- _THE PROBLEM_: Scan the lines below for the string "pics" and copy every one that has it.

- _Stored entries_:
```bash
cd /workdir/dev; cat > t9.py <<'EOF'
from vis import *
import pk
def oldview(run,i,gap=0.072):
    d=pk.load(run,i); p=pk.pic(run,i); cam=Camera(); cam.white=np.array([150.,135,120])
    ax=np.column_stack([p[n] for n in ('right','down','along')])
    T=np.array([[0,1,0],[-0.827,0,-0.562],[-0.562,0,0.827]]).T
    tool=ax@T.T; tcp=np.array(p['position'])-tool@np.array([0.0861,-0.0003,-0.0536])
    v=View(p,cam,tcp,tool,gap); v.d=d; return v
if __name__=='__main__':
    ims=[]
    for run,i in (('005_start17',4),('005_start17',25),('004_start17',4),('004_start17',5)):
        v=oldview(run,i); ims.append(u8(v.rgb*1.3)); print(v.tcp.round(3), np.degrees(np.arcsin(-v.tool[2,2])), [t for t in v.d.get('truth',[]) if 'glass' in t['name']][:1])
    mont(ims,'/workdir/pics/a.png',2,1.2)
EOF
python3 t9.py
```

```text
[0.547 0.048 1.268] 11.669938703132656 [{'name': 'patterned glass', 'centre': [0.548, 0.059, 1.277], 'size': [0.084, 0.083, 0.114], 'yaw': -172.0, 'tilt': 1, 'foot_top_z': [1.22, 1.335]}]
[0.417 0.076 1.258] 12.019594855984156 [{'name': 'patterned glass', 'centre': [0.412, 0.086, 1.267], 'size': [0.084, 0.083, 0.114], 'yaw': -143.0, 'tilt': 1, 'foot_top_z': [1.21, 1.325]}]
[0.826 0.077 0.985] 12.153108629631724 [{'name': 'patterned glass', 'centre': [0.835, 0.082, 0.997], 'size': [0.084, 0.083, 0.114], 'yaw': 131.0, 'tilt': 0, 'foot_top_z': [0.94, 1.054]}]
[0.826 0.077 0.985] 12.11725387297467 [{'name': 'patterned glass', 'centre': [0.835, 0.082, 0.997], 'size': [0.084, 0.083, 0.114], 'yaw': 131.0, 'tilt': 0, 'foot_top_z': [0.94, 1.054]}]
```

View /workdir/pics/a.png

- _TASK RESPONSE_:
    mont(ims,'/workdir/pics/a.png',2,1.2)
View /workdir/pics/a.png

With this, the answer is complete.